Well, in the manuscript I want to talk about one speller, which is sort of amazing. There is one first-rate speller; it is John Gilbert, the typesetter. There are two second-rate spellers: Oliver Cowdery—he’s pretty good but some words he just can’t spell—and Martin Harris. I think it is Martin Harris that is scribe 2. I’ve got an arrow in front of that, which means I think the evidence points to Martin Harris. In part 5 I will go over all of the evidence to indicate that I think it is Martin Harris as scribe 2 of the printer’s manuscript, the unknown scribe. There are three third-rate spellers, all farm boys—John Whitmer, Christian Whitmer, Hyrum Smith—they are really bad spellers. And I’m not going to go into that here, but it will be in part 4.
Scribe 2 of “P” [Printer’s manuscript]: I’ve always thought he was a bad scribe. He is a bad scribe. His hand is really hard to read. He causes trouble. He isn’t a great speller, not like the typesetter, but he is good, and he’s much better than Oliver Cowdery. Now some people have suggested that this unknown scribe might be a Whitmer or a Smith. I doubt it very much because the Whitmers and the Smiths don’t know how to spell well at all. So I don’t think it’s a Whitmer or a Smith.
Oliver Cowdery has a reputation as the learned school teacher, but we should note that Hyrum Smith was also a school teacher; didn’t take much to be a school teacher. They were mostly [itinerant] school teachers. Oliver Cowdery has very sophisticated prose that he wrote in Church letters written to W.W. Phelps in 1834. You think he’s pretty erudite, and that’s probably true five years later, but in 1829 he isn’t. In 1829 and ’30 he was but the learner. But we will see he learns how to spell as he is doing the Book of Mormon. He would take in the sheets. He would write them out in the printer’s manuscript, take them to the printer, the printer will set the type in correct spelling, and then he will proof it. And as he’s going through the proofing, he begins to notice, “Hey, wait a minute, I’m misspelling that word.” And he changes his spelling. This shows the typesetter isn’t following Oliver Cowdery; Oliver Cowdery is learning to follow the typesetter.
Well, let’s look at it.
First of all, here is scribe 2—this amazed me. The hand of scribe 2 is so bad you’d think he is a terrible scribe, but here, look at these spellings. I mean, I can’t even spell “apparel.” The first one [apparel] is the correct one; the second one [apparrel] is the incorrect one, in case you are having a problem. Now with “chain,” you know, OK, I think most of us know how to do that one. Oliver sure didn’t, but scribe 2 did. You can go down to “imagine,” “expedient,” all of these. Scribe 2—it was surprising to me—over and over he’d be correct all of the time, which means he knows how to spell it. He’s not just guessing right.

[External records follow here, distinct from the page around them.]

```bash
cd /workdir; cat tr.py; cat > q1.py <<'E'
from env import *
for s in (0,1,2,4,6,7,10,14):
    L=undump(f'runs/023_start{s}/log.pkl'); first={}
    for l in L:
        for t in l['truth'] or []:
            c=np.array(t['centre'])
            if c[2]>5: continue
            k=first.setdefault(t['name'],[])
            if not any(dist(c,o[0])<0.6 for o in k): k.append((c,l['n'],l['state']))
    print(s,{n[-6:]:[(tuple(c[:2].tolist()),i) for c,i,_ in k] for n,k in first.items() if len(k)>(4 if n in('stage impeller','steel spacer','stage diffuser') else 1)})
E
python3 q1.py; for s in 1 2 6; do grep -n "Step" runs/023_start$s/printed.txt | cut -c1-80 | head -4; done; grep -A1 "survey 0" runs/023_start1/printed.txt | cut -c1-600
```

Now, sometimes scribe 2 does make mistakes. I’ve listed some there and there’s Oliver Cowdery, can’t spell them either. It’s very rare when Oliver can spell a word and scribe 2 can’t spell it, very rare.
But this is Oliver Cowdery learning to spell and we know when he learned to spell the word, because when he learns it, all of a sudden he gets it right and it’s right almost all the time to the end of the printer’s manuscript. Even “kept,” he’s misspelling it with a “c” until 1 Nephi 5. He learned that one really early. He must have said, “Oh boy, I’ve been doing that one wrong.” So he learned that one and “whore” he was misspelling up to 2 Nephi 28 and he suddenly realized, “Oh wait, I’ve got to spell this right.” And he learns how to spell it.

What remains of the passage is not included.